Boredom it is. “That is definitely not important.”
“No, it is important, your class is great. But… somehow, we always seem to end up talking about death. Is that all there is? I thought we were studying medicine to save lives.”
“Death is the future,” I intone sententiously.
He grins, suddenly self-deprecating. “I’m sorry, I don’t mean to be depressing!”
“It’s not depressing. It’s not depressing, it’s true. It may not be in your immediate future, but it’s what we all share. Death is the future.”
“You’re right. I guess.”
“So if someone’s not enjoying the present, there isn’t a lot to suggest that the future should be any better.” Yeah, great rationalizing there, House, whispers a voice in my head that sounds an awful lot like Wilson’s.
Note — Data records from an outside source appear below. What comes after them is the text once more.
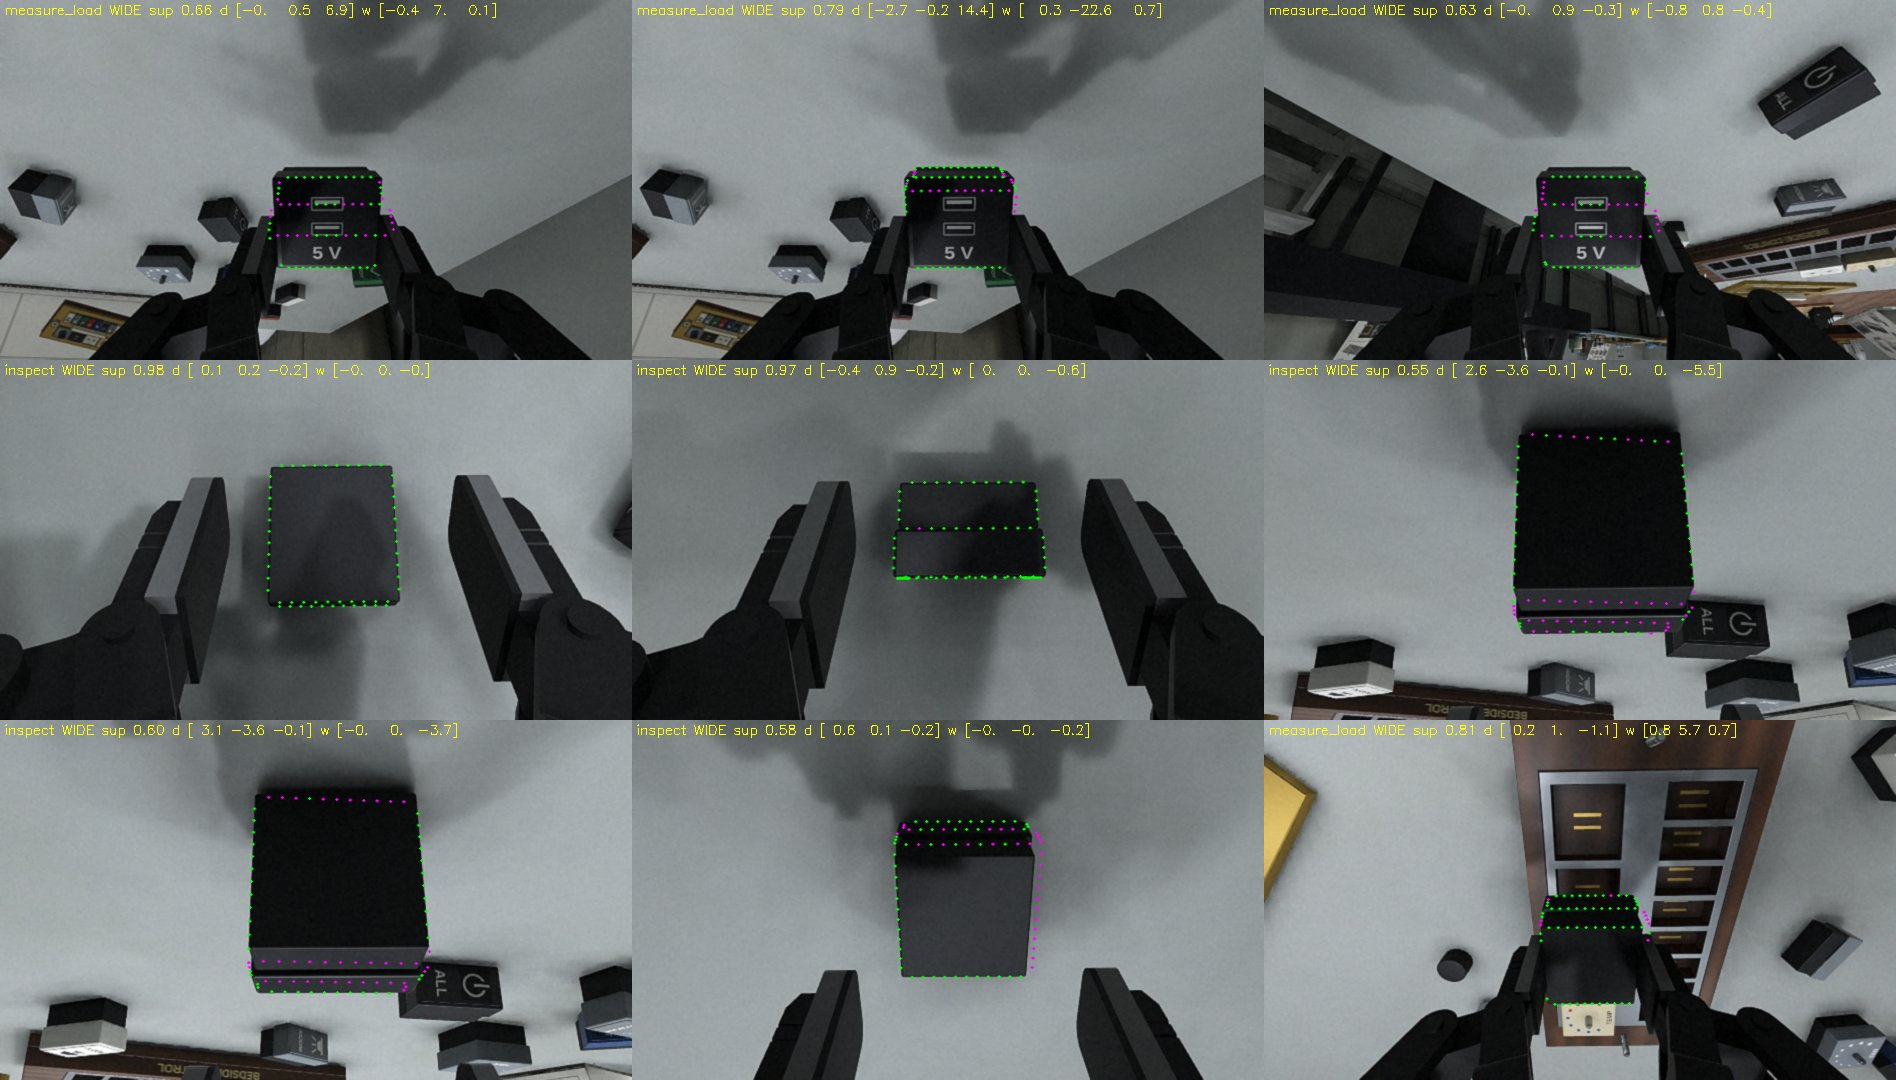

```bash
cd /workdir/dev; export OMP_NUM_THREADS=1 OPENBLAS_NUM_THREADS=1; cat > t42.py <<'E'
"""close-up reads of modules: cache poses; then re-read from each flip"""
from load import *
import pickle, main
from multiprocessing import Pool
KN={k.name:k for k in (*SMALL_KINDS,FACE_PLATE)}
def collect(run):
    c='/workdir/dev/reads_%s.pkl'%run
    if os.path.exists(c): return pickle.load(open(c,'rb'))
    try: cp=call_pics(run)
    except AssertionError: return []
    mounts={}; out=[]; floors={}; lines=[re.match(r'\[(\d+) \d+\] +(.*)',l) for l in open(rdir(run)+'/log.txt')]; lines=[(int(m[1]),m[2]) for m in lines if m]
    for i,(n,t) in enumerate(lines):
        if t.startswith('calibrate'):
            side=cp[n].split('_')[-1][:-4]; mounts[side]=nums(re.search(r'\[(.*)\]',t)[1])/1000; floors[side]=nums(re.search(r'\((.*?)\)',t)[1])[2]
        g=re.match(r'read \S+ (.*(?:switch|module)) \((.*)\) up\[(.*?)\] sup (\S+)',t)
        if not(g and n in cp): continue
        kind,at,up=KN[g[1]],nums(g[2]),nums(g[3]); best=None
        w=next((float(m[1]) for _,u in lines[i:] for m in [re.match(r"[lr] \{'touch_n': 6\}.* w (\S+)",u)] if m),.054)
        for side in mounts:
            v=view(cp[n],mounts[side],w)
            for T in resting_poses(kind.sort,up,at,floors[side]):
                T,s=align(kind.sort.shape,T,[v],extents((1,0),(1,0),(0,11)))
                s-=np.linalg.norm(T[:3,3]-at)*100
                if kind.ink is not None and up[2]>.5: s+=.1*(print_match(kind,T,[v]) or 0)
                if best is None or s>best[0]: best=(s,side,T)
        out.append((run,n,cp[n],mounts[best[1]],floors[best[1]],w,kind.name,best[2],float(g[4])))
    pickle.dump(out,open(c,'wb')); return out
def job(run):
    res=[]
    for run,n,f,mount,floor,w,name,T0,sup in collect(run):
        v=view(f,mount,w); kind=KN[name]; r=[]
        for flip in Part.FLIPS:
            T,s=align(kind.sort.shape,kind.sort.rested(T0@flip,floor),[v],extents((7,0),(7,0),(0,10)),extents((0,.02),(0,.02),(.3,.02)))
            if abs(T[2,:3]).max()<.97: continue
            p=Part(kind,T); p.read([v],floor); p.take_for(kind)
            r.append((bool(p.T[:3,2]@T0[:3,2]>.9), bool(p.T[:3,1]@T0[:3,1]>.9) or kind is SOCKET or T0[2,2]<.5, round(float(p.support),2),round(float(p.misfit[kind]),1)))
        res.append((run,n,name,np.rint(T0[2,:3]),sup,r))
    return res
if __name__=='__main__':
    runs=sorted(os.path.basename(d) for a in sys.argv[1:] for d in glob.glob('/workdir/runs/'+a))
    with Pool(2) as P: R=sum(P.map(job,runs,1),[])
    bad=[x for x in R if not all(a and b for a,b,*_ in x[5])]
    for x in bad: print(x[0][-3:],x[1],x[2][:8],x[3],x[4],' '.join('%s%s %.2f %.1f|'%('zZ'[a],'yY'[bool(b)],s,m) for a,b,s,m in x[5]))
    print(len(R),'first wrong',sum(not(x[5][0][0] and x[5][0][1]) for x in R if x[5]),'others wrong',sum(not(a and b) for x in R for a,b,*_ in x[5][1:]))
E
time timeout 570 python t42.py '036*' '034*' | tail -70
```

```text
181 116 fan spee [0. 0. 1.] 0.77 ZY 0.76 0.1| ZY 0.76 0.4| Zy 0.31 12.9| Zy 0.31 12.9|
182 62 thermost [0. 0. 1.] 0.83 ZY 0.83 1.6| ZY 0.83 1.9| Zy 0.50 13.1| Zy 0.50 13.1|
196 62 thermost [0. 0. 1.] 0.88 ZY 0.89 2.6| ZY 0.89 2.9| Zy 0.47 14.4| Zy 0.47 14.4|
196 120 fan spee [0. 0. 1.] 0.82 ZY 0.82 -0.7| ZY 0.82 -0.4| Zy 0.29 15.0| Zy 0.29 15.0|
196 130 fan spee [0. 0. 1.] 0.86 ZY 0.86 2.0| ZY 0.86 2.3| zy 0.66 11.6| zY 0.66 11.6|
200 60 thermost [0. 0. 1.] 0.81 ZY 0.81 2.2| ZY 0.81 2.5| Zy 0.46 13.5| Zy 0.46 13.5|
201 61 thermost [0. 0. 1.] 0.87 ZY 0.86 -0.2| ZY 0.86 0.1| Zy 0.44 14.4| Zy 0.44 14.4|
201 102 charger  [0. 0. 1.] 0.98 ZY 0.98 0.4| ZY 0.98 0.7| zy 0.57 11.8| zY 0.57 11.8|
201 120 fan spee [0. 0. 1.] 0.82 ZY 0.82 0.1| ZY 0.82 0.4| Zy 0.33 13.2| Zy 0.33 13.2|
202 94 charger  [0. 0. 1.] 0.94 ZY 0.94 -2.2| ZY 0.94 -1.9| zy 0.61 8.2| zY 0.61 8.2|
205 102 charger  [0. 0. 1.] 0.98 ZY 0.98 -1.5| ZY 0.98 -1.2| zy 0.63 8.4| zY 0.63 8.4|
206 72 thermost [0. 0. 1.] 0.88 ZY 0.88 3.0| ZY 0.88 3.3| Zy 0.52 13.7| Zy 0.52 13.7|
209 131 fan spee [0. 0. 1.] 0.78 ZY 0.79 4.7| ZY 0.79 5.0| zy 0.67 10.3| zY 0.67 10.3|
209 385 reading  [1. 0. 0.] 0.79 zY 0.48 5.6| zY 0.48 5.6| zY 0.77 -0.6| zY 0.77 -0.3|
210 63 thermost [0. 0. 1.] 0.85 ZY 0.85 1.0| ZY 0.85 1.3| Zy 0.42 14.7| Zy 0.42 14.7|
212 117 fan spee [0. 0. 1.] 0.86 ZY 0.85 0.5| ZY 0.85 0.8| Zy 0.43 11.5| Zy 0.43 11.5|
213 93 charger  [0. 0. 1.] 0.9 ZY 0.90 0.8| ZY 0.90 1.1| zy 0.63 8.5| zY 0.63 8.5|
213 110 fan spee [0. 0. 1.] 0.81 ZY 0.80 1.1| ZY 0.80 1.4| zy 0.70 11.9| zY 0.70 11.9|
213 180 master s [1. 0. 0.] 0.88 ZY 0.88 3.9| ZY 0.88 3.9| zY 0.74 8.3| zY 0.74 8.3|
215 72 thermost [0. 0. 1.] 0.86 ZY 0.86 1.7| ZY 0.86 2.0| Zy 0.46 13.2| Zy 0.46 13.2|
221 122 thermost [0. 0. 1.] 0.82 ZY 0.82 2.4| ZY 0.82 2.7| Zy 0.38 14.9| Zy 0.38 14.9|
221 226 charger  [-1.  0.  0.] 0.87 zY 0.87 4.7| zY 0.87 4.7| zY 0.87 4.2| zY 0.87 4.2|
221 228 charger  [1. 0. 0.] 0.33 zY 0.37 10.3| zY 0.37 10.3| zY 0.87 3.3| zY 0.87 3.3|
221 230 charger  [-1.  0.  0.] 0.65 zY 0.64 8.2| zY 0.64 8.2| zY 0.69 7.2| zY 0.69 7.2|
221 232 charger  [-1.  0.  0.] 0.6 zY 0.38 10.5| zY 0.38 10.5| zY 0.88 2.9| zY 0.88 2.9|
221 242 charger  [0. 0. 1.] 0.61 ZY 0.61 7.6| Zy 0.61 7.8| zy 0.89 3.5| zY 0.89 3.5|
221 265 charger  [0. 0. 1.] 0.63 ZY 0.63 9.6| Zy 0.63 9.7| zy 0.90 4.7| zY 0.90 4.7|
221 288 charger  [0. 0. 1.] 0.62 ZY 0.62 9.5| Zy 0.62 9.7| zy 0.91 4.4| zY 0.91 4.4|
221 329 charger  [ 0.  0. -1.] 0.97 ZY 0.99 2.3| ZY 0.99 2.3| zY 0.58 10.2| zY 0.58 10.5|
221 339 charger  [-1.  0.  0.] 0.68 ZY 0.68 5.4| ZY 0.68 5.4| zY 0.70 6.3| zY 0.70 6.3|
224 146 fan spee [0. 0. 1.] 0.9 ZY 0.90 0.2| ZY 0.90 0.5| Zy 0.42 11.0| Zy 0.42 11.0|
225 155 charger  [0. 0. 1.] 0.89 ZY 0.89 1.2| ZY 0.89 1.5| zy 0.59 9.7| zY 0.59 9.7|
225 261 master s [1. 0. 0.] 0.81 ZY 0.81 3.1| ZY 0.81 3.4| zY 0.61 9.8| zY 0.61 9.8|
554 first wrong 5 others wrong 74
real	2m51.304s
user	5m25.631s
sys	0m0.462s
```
“Yeah,” Cody says dreamily, “I’ve thought that before… but, the thing is… you just never know.” He meets my eyes. “Look at tonight.” We gaze at each other, feeling something shift in the air, in the balance of power between us. “Actually, I feel really alone most of the time.”
“You do?”
“Yeah. I’ve always felt this way. I mean, we’re born alone, we die alone. And while we’re here, we’re absolutely, completely sealed in our own bodies.” The throb in my thigh underscores his words, and I marvel at how familiar these sentiments are. This kid could be me twenty-five years ago, only leavened with an essential Wilsonesque quality that I can’t quite pin down. Not sweetness, exactly - that word would do a real disservice to the complicated mixture of sanctimony and caring that my partner had displayed - but perhaps a genuine driving principle to do no harm.
“It’s really weird,” Cody continues, presumably unaware of these thoughts. “Kinda freaks me out to think about it. We can only experience the outside world through our own slanted perception of it.” He jabs a finger at me suddenly. “Who knows what you’re really like?”
Wilson did, I think, and feel suddenly sad and very old. “I’m exactly what I appear to be. If you look closely. But that,” I add, feeling my throat constrict, “takes a very special kind of person. We’d all be lucky to find one of those in a lifetime.”
Cody grins shyly but triumphantly. “I had a hunch about you, sir!”
“You did?”
“Yep. I had a hunch you might be a real romantic.”
“Blasphemy,” I say, and we half-smile at each other. I take a sip of my Scotch.
“You know,” Cody muses, “everyone keeps telling you that, when you’re older, you’ll have all this experience. Like it’s some great thing.”
I shake my head. “Mmm. It’s a load of shit. It’s amazing how much ‘mature wisdom’ resembles feeling too tired.”
“So… all this experience is useless?”
“No, I wouldn’t say that. In the words of Mr. Huxley, experience is not what happens to a man, it’s what a man does with what happens to him.” A test I have failed, I think. Am failing. Fuck. I’m a coward. Wilson was right.
Cody suddenly leans forward. “Let’s go swimming,” he says, his voice low, insistent.
“Okay,” I respond promptly. Cody chuckles. “What?”
“It was a test. I thought you were bluffing, so I thought I’d suggest something completely outrageous, and if you resisted, if you even hesitated, I would know that you were full of shit.”
I can’t help being impressed at how quickly he’s gone from “sir” to “shit” in less than two minutes and one shot of Scotch, and so, if for no other reason, I retort, “Well, I wasn’t, were you?”
Cody downs the rest of his drink in one gulp and bangs it down on the table. “Hell, no!”